I had done something really stupid.  So while I was waiting I was kicking myself for my stupidity.  Because it was an international flight, and I’d have to get my bags in the international terminal, have them checked by customs, and then recheck them for my domestic flight to Wichita, I put my domestic flight tickets in my luggage.  I figured I wouldn’t need them till I got to the States anyway.  Good plan.

My luggage was mistakenly sent to LA rather than Atlanta.  I was angry at the idiots somewhere who got all that messed up.  And once my bags were on their way back, they got held up in St. Louis by a snow storm.  If I had just held on to my tickets I could have flown on to Wichita and had my bags sent up to Colby.  But no.  My stupidity canceled that from happening.

At some point, in my self-flagellation I looked up and saw something I had missed the whole time I was in the baggage claim area.  Bright yellow mums on the carousel.  There must have been seven or eight planters full of bright yellow mums.  I couldn’t believe I missed them.  But there they were:  shining beacons of my tunnel vision and preoccupation with my own emptying feelings of stupidity.  I had missed seeing those flowers in all their glory.

I wrote in my journal about how I wondered how much more am I missing?  When I’m feeling emptied by the anxiety in my life about my own stupidity, or anything else, how much does that blind me to the glory that’s shinning above it all?
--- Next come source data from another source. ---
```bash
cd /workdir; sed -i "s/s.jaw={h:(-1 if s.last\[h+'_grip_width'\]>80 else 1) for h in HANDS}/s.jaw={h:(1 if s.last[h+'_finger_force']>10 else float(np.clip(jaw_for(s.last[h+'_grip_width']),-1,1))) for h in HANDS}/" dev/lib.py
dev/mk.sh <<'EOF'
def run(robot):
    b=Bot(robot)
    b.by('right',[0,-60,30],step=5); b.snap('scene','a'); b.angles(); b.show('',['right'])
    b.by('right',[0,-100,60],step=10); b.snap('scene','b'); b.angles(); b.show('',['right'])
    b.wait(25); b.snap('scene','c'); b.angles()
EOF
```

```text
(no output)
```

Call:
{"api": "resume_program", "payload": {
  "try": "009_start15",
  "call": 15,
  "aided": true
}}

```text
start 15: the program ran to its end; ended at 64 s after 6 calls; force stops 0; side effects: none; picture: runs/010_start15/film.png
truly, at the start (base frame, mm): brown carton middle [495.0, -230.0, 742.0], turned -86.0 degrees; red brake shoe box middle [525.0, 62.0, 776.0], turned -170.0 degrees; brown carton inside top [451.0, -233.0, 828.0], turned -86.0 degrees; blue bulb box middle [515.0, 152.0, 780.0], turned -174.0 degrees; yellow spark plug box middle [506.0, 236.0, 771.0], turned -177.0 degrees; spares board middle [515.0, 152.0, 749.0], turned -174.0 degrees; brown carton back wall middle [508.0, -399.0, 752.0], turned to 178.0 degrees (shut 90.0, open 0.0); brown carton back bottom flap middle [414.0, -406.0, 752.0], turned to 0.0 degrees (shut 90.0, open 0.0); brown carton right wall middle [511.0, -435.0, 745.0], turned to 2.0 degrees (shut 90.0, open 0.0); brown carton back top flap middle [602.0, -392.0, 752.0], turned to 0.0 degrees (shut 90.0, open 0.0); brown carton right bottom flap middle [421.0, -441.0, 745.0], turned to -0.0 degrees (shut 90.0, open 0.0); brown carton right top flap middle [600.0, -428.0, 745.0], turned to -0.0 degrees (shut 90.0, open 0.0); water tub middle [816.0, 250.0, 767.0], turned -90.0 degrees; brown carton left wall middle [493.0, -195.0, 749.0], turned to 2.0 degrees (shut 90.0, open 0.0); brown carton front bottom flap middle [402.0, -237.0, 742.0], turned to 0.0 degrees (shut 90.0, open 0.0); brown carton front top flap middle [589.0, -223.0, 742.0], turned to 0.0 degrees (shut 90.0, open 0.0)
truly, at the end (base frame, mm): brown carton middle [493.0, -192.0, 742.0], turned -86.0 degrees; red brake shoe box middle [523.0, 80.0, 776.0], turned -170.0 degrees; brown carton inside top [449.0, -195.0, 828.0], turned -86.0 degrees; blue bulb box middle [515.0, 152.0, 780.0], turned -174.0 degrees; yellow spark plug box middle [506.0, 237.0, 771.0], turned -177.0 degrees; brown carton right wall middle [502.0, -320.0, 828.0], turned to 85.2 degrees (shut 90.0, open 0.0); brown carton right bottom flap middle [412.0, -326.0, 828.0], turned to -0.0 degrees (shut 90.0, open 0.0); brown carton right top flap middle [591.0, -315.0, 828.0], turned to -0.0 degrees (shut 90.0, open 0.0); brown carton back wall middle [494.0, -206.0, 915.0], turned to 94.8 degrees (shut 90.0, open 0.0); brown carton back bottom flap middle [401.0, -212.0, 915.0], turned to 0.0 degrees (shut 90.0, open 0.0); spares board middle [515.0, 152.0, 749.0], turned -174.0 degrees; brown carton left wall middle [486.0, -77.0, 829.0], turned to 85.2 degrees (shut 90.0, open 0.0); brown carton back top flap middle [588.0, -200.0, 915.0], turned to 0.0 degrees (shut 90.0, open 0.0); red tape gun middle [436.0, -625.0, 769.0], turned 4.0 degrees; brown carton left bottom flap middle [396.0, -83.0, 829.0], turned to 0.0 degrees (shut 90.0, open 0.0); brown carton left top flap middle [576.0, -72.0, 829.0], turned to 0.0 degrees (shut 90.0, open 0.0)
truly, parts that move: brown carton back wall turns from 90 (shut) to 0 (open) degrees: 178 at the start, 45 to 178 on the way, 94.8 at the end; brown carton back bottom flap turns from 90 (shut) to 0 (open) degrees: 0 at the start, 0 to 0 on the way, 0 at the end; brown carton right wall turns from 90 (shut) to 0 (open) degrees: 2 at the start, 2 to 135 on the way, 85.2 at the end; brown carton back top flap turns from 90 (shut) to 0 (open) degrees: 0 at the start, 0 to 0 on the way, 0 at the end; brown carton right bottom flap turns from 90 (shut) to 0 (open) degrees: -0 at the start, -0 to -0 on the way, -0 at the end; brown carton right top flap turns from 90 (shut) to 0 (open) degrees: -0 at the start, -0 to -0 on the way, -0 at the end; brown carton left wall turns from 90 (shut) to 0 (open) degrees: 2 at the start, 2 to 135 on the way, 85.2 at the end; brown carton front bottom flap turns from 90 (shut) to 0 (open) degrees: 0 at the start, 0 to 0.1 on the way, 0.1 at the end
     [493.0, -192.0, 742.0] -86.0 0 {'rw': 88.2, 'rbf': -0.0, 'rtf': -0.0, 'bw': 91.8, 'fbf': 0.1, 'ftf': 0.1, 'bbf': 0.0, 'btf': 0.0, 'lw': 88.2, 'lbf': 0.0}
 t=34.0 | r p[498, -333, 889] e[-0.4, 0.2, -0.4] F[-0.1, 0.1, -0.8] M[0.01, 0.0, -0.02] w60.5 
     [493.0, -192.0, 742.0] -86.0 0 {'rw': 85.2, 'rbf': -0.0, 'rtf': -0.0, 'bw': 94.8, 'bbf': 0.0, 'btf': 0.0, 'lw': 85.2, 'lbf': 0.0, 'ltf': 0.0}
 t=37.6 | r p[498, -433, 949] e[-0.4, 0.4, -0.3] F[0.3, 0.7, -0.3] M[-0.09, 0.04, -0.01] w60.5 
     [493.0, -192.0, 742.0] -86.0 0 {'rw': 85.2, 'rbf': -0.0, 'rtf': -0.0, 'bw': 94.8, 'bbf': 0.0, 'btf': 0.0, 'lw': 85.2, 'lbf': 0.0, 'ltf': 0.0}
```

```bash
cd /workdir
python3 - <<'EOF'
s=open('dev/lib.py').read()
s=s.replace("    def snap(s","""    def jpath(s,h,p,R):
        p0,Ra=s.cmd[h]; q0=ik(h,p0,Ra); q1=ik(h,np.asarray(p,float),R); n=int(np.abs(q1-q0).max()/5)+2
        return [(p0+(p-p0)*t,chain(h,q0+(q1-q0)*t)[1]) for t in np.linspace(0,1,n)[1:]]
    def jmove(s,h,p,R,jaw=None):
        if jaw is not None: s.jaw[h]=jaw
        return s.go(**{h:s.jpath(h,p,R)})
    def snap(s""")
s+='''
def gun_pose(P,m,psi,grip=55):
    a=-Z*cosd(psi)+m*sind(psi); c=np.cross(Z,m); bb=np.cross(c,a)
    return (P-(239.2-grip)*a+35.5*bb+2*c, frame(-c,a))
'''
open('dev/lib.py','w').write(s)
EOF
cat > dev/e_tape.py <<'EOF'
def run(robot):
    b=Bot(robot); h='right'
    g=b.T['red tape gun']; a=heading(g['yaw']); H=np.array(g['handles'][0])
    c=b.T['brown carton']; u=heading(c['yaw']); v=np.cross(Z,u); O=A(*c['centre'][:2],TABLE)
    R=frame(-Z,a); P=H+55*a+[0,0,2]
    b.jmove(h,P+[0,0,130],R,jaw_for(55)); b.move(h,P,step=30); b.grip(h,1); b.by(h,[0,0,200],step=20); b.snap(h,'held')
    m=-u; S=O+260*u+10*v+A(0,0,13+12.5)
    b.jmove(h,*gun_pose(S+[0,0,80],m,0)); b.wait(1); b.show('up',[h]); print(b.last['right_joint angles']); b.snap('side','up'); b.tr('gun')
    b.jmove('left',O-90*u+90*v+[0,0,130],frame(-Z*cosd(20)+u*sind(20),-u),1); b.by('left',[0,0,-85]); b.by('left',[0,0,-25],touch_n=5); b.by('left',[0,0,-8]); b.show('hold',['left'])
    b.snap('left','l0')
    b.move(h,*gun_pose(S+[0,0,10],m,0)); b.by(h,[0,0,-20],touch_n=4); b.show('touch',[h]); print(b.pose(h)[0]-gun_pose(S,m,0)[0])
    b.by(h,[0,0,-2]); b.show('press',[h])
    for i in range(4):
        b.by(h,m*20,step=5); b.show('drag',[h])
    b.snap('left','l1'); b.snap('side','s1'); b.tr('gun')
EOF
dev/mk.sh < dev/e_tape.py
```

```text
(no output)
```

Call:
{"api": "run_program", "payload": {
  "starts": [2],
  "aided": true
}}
How caught up am I in my own dizzying dis-ease that I am missing the extraordinary little signs of grace that are happening all around me?  They aren’t preachy signs.  They may not even be very religious in nature.  Changing water into wine at a wedding so the guests can just keep on drinking themselves into a stupor doesn’t rank up there with anything you or I might call highly religious.  But it was.  It was a sign.  A sign that revealed Jesus’ glory.  A sign that made John write, “And his disciples believed in him.”

Yes, I missed the flowers, for a while.  Then I saw, and I was stunned.  But they were just flowers.  And after all, Jesus was just another guest at a wedding.  We know who Jesus is.  We are reading this story, and looking at Jesus from this side of the Crucifixion and the Resurrection.  But they, the guests at the wedding didn’t know.  Most everyone else in this little drama is oblivious to who Jesus was.

The disciples saw, and belief was born.  Emptiness began to be filled by Jesus.  Maybe that’s all that’s important at that point.  Maybe the flowers, the water to wine, the glory are just the beginnings of how Jesus fills and transforms emptiness into belief.

So each day brings the possibility that you might see.  Each day could be the day you are let in on the secret.  This day, or tomorrow, or the next something of the glory of Jesus could be revealed and poured into your emptiness, as it were.  If you are receptive.

Once you see, you’ll never be the same again.  Once you see what’s revealed, you will begin to believe.  Once you believe, once you’ve been filled, well, who knows what could happen?

John wrote at the end of his gospel:
Jesus worked many other signs for his disciples, and not all of them are written in this book.  But these are written so that you will put your faith in Jesus as the Messiah and the Son of God.  If you keep on having faith in him, you will have true life.  (John 20:30-31, CEV)

In other words, Jesus, and your ongoing faith in him will have an ongoing effect on your emptiness.  Emptiness will be filled with life by the Lord.

Be on the watch, then.  John said the water-into-wine was the first sign and there were many others.  All around us, signs are being given--everyday, ordinary signs, behind the scenes, performed by Jesus.  Just so you would see, and be filled with life.